これらのメソッドは、サウンドのプリロードなどの準備を取りやめ、再生されているサウンドは消して、内部的に使われているSoundChannelオブジェクトも開放します。ただし、再生されたサウンドのSoundInstanceオブジェクトへの参照は、別途外すべきでしょう。

確認されている問題

Sound.removeSound()あるいはSound.removeManifest()メソッドを呼出しても、サウンドの再生が止まりません。

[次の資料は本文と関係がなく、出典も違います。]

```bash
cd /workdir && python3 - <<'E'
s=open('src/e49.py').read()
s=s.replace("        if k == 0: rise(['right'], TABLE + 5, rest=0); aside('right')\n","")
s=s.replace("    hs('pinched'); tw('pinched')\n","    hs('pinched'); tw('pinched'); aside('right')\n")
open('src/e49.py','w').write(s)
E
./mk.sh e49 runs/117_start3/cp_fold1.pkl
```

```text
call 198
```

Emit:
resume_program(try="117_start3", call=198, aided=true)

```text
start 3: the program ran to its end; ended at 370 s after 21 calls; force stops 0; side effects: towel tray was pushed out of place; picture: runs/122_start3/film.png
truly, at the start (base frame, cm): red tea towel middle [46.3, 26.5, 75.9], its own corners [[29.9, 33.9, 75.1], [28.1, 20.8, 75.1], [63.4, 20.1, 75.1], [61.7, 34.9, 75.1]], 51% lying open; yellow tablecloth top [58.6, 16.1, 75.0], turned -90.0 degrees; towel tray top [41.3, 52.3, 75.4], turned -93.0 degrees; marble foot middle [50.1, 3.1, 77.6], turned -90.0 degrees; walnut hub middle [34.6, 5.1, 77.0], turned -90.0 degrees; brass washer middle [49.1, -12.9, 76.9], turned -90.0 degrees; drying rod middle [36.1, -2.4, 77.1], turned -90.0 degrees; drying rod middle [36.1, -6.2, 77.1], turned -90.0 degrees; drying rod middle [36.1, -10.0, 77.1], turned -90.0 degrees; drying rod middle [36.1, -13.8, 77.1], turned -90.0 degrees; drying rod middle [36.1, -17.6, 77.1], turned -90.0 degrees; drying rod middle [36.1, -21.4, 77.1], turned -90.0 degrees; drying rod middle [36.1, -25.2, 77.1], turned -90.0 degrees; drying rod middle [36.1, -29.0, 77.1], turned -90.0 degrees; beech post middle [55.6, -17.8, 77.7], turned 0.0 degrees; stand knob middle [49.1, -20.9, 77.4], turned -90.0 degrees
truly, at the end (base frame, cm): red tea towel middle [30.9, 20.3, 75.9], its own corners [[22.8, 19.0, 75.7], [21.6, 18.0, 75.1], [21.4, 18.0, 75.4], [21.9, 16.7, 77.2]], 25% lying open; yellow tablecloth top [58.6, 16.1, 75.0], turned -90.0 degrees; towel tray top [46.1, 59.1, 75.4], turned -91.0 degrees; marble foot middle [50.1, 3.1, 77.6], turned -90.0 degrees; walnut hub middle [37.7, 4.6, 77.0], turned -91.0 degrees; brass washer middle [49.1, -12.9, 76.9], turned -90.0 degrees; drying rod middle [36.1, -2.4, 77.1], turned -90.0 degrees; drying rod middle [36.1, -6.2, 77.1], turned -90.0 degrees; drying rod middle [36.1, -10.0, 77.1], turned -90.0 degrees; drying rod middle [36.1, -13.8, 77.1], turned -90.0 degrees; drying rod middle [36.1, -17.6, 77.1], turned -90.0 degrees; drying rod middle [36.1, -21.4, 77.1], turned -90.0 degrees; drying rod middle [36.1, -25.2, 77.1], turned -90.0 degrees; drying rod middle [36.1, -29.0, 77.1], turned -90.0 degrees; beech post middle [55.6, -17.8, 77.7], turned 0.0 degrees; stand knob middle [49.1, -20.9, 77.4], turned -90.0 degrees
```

たとえば、以下のjsdo.itのJavaScriptコードは、Sound.registerSound()メソッドで登録したサウンドをロードすると、Sound.loadCompleteイベントのリスナー関数がSound.play()メソッドにより再生を始めます。

input要素のボタンのonclickハンドラは、Sound.removeSound()メソッドを呼出します。けれど、サウンドの再生は止まりません。ボタンをクリックすると、再びSound.registerSound()メソッドでサウンドをロードしますので、繰返し試すことができます。

この問題はCreateJS Supportに報告され、確認されました。2013年6月11日付のGitHubで修正されました。つぎのバージョンのリリースで正規公開されるでしょう。



作成者: 野中文雄
更新日: 2013年6月12日「確認されている問題』がGitHubで修正された旨を追記。